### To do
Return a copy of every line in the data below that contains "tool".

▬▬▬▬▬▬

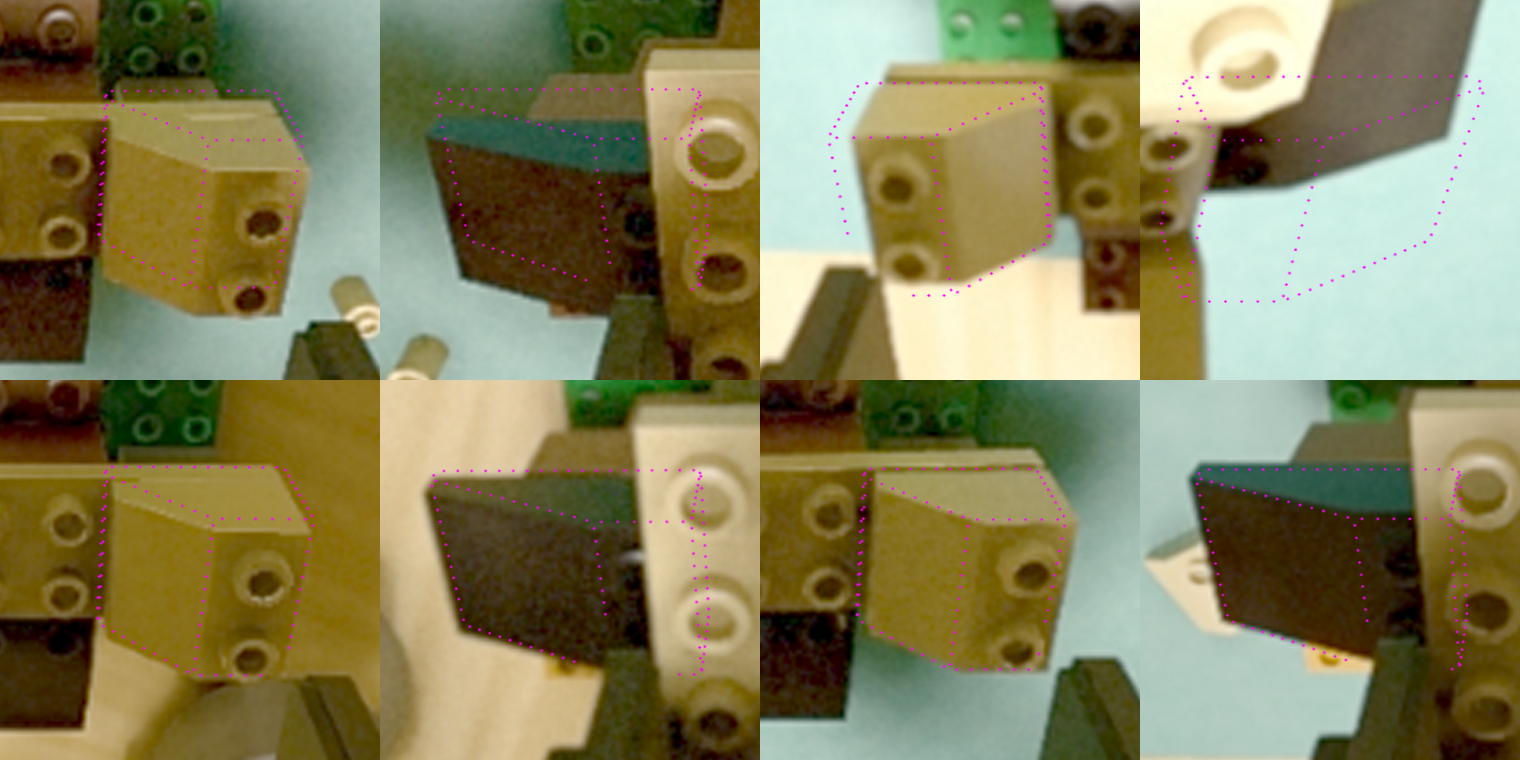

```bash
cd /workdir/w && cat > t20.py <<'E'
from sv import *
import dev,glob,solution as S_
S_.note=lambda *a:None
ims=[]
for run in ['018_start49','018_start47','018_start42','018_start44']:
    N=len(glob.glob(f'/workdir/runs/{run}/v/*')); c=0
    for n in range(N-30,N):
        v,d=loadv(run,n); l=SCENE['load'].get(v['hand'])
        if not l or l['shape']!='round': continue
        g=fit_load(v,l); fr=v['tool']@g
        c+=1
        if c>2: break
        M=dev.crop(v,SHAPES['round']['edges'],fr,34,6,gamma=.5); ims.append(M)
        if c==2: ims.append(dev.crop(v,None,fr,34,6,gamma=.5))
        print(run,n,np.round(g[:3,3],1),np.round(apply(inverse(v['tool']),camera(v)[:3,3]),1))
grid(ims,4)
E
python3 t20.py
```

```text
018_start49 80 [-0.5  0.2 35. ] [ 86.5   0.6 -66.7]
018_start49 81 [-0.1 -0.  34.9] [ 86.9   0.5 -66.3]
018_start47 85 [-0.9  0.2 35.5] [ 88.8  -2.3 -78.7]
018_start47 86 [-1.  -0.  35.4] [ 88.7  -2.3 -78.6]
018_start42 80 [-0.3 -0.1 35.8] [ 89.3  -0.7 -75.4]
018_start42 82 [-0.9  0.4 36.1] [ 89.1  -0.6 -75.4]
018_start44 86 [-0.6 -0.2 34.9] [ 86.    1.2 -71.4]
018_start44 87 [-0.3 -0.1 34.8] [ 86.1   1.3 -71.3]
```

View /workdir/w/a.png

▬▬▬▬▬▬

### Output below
        g=fit_load(v,l); fr=v['tool']@g
        print(run,n,np.round(g[:3,3],1),np.round(apply(inverse(v['tool']),camera(v)[:3,3]),1))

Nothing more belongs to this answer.